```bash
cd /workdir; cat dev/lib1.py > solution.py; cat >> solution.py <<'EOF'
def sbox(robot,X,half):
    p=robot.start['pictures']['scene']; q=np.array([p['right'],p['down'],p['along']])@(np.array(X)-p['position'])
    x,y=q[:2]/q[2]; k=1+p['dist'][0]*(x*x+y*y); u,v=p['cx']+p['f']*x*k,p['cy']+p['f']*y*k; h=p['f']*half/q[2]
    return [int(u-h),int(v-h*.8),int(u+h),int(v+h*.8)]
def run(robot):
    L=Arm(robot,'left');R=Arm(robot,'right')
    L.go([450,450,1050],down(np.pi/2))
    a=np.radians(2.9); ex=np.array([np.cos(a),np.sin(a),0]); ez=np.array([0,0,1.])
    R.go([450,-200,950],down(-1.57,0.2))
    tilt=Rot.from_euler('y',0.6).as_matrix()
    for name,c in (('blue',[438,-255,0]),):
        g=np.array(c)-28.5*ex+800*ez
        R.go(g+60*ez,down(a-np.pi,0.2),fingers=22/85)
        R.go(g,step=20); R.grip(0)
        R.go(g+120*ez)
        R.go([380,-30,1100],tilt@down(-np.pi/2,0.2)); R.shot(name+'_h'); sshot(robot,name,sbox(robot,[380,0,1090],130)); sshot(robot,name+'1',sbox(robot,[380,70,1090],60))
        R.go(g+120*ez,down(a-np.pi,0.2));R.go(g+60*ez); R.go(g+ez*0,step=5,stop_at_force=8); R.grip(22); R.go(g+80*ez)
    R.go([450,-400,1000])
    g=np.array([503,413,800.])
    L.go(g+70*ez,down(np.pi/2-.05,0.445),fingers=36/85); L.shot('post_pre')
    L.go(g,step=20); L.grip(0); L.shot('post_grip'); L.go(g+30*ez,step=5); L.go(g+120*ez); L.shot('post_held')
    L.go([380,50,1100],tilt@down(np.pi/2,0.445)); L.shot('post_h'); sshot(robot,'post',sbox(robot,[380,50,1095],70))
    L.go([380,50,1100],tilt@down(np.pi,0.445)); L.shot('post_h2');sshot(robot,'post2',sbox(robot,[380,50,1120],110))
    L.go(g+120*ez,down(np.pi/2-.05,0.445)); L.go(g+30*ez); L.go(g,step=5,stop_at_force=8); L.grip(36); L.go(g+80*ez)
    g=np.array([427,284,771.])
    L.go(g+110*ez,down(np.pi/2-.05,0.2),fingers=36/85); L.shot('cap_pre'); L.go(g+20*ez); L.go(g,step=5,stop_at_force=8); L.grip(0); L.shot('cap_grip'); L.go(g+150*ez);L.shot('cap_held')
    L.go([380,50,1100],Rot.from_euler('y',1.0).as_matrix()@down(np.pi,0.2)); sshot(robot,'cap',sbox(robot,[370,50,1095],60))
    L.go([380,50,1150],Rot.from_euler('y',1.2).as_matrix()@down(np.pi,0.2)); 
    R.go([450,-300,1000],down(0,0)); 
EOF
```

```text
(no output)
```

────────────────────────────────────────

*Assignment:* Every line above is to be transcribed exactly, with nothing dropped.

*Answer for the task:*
```bash
cd /workdir; cat dev/lib1.py > solution.py; cat >> solution.py <<'EOF'
def sbox(robot,X,half):
    p=robot.start['pictures']['scene']; q=np.array([p['right'],p['down'],p['along']])@(np.array(X)-p['position'])
    x,y=q[:2]/q[2]; k=1+p['dist'][0]*(x*x+y*y); u,v=p['cx']+p['f']*x*k,p['cy']+p['f']*y*k; h=p['f']*half/q[2]
    return [int(u-h),int(v-h*.8),int(u+h),int(v+h*.8)]
def run(robot):
    L=Arm(robot,'left');R=Arm(robot,'right')
    L.go([450,450,1050],down(np.pi/2))
    a=np.radians(2.9); ex=np.array([np.cos(a),np.sin(a),0]); ez=np.array([0,0,1.])
    R.go([450,-200,950],down(-1.57,0.2))
    tilt=Rot.from_euler('y',0.6).as_matrix()
    for name,c in (('blue',[438,-255,0]),):
        g=np.array(c)-28.5*ex+800*ez
        R.go(g+60*ez,down(a-np.pi,0.2),fingers=22/85)
        R.go(g,step=20); R.grip(0)
        R.go(g+120*ez)
        R.go([380,-30,1100],tilt@down(-np.pi/2,0.2)); R.shot(name+'_h'); sshot(robot,name,sbox(robot,[380,0,1090],130)); sshot(robot,name+'1',sbox(robot,[380,70,1090],60))
        R.go(g+120*ez,down(a-np.pi,0.2));R.go(g+60*ez); R.go(g+ez*0,step=5,stop_at_force=8); R.grip(22); R.go(g+80*ez)
    R.go([450,-400,1000])
    g=np.array([503,413,800.])
    L.go(g+70*ez,down(np.pi/2-.05,0.445),fingers=36/85); L.shot('post_pre')
    L.go(g,step=20); L.grip(0); L.shot('post_grip'); L.go(g+30*ez,step=5); L.go(g+120*ez); L.shot('post_held')
    L.go([380,50,1100],tilt@down(np.pi/2,0.445)); L.shot('post_h'); sshot(robot,'post',sbox(robot,[380,50,1095],70))
    L.go([380,50,1100],tilt@down(np.pi,0.445)); L.shot('post_h2');sshot(robot,'post2',sbox(robot,[380,50,1120],110))
    L.go(g+120*ez,down(np.pi/2-.05,0.445)); L.go(g+30*ez); L.go(g,step=5,stop_at_force=8); L.grip(36); L.go(g+80*ez)
    g=np.array([427,284,771.])
    L.go(g+110*ez,down(np.pi/2-.05,0.2),fingers=36/85); L.shot('cap_pre'); L.go(g+20*ez); L.go(g,step=5,stop_at_force=8); L.grip(0); L.shot('cap_grip'); L.go(g+150*ez);L.shot('cap_held')
    L.go([380,50,1100],Rot.from_euler('y',1.0).as_matrix()@down(np.pi,0.2)); sshot(robot,'cap',sbox(robot,[370,50,1095],60))
    L.go([380,50,1150],Rot.from_euler('y',1.2).as_matrix()@down(np.pi,0.2)); 
    R.go([450,-300,1000],down(0,0)); 
EOF
```

```text
(no output)
```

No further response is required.